What most people don't realize: if you configure MCP servers in your claude_desktop_config.json, Claude Desktop automatically bridges them into the Cowork VM via its SDK layer.

// claude_desktop_config.json (on your local machine)
{
  "mcpServers": {
    "outlook-mcp": {
      "command": "node",
      "args": ["C:/apps/outlook-mcp/dist/index.js"]
    },
    "Windows-MCP": {
      "command": "npx",
      "args": ["-y", "@anthropic/windows-mcp"]
    }
  }
}

These show up in Cowork as "type": "sdk" — meaning Desktop proxies them transparently. No extra configuration needed.

This alone gives you access to any stdio MCP server you've configured locally.

Layer 2: supergateway HTTP Bridge (For Additional Servers)

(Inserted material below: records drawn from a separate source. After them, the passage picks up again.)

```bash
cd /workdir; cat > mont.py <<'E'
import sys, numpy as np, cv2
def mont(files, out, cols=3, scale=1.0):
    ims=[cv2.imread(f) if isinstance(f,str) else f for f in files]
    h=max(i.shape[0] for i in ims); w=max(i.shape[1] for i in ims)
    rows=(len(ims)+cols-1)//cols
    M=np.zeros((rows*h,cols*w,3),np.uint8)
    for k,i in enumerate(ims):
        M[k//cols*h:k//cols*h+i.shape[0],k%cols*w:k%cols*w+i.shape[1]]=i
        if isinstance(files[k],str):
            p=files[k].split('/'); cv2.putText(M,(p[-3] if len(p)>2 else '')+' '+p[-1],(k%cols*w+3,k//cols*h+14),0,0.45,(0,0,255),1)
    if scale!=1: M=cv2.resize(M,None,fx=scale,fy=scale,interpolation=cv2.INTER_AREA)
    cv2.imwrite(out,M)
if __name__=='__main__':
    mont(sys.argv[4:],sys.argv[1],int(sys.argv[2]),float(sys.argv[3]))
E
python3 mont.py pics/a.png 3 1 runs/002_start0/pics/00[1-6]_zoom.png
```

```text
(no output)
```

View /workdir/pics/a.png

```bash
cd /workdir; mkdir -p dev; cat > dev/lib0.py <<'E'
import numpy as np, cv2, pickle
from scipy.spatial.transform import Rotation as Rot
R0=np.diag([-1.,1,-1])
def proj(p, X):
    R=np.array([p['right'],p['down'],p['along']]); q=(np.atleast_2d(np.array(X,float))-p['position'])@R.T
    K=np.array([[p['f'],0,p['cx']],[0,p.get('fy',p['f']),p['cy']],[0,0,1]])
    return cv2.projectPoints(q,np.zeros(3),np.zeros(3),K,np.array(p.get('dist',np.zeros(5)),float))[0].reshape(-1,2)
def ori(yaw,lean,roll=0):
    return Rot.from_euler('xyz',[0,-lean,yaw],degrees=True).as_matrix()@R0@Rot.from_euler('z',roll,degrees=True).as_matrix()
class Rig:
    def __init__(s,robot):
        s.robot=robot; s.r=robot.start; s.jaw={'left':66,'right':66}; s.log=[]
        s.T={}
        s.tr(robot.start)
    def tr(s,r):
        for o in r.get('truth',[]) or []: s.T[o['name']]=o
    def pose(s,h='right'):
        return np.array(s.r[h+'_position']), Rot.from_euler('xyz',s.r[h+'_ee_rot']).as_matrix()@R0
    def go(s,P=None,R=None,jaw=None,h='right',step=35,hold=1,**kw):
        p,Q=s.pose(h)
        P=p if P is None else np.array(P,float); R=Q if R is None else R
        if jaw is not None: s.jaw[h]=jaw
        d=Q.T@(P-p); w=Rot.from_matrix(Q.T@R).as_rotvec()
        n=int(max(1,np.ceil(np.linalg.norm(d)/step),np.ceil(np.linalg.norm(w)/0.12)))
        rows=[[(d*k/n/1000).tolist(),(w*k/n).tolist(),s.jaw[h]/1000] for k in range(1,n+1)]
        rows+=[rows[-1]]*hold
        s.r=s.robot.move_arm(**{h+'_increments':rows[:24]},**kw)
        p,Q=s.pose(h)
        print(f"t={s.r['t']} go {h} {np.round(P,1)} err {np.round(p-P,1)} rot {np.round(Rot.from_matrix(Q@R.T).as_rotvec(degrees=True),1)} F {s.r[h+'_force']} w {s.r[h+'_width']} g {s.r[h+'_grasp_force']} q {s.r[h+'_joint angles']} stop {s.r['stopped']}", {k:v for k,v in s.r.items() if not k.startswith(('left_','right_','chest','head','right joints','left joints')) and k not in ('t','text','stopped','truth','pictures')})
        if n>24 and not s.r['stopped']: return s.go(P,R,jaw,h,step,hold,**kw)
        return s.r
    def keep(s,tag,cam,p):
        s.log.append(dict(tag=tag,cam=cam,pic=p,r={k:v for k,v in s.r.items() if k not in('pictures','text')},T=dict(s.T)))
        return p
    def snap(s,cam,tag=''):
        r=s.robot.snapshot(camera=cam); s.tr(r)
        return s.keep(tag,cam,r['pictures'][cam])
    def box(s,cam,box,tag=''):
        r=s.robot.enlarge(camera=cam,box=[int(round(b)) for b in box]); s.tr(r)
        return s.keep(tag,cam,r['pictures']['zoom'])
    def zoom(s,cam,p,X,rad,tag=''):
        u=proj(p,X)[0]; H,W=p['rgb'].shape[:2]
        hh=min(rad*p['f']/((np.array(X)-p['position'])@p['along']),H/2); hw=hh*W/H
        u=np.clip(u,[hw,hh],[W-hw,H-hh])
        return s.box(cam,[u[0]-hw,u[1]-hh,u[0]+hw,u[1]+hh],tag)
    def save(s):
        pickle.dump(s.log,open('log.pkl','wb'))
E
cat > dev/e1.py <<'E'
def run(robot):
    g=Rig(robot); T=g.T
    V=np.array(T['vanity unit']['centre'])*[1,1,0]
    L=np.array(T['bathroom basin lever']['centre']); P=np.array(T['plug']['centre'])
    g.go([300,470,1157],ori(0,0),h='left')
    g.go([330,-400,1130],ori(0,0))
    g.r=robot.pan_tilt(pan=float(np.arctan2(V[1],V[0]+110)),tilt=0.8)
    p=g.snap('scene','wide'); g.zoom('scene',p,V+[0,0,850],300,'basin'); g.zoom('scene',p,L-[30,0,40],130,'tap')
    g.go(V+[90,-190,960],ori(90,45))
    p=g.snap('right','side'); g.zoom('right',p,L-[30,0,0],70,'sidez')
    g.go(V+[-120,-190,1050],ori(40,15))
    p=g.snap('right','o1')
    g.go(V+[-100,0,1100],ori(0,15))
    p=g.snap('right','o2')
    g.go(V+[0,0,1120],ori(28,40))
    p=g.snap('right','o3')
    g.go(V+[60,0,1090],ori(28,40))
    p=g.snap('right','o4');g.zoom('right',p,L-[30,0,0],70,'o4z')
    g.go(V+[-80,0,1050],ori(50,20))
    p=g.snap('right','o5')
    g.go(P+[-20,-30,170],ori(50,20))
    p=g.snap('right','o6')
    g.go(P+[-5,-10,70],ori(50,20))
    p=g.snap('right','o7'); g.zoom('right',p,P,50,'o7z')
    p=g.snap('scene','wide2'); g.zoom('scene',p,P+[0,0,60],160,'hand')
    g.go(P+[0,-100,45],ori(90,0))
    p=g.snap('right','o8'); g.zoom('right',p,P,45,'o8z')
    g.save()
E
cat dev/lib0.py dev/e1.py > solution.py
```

For MCP servers that aren't in your Desktop config — or that you want to host on a separate machine — we use supergateway to convert stdio MCP servers into HTTP endpoints.

Architecture:

[Cowork VM] --HTTP--> [Your Server:8001-800x] --supergateway--> [MCP Server (stdio)]

Setup steps:

1. Install supergateway

npm install -g supergateway

2. Create a startup script for each MCP server

# start-mcp-servers.sh
supergateway --stdio "npx -y @anthropic/alphabanana-mcp" --port 8001 --baseUrl /mcp &
supergateway --stdio "npx -y @anthropic/mermaid-mcp" --port 8002 --baseUrl /mcp &
supergateway --stdio "npx -y @anthropic/pandoc-mcp" --port 8003 --baseUrl /mcp &
supergateway --stdio "npx -y @anthropic/antv-chart-mcp" --port 8004 --baseUrl /mcp &
supergateway --stdio "npx -y @anthropic/un-markdown-mcp" --port 8005 --baseUrl /mcp &

3. Use pm2 for process management

npm install -g pm2
pm2 start start-mcp-servers.sh --name mcp-bridge
pm2 save
pm2 startup  # auto-start on boot

4. Add to your project's .mcp.json

{
  "mcpServers": {
    "alphabanana": {
      "type": "streamable-http",
      "url": "http://localhost:8001/mcp"
    },
    "mermaid": {
      "type": "streamable-http",
      "url": "http://localhost:8002/mcp"
    }
  }
}

5. (Optional) Access from other machines via Tailscale

If your MCP host machine is on a Tailscale network, replace localhost with the Tailscale IP — and you can access these MCP servers from any device on your network.

The Full Architecture

Cowork VM
  |
  +-- SDK Bridge (automatic)
  |     +-- Claude Desktop proxies locally-configured MCPs
  |         +-- outlook-mcp
  |         +-- Windows-MCP
  |         +-- PDF Tools
  |         +-- Notion
  |         +-- Claude in Chrome
  |         +-- Playwright
  |         +-- Excel MCP
  |         +-- ... (any stdio MCP in claude_desktop_config.json)
  |
  +-- HTTP Bridge (supergateway)
        +-- Remote HTTP endpoints on your server
            +-- :8001 -> alphabanana (image generation)
            +-- :8002 -> mermaid (diagram preview)
            +-- :8003 -> pandoc (document conversion)
            +-- :8004 -> antv-chart (30+ chart types)
            +-- :8005 -> un-markdown (document publishing)

Results

This worked on the first attempt. We now have:

  • 18 MCP servers active simultaneously in Cowork
  • Zero downtime (pm2 auto-restarts on crash)
  • Full functionality — document generation, browser automation, email, calendar, Excel, charts, diagrams, all working inside Cowork

Why This Matters

The "MCP doesn't work in Cowork" narrative is holding back a lot of teams. With this two-layer approach, you get the full power of MCP inside Cowork sessions — which makes Claude Desktop + Cowork a genuinely viable team collaboration platform.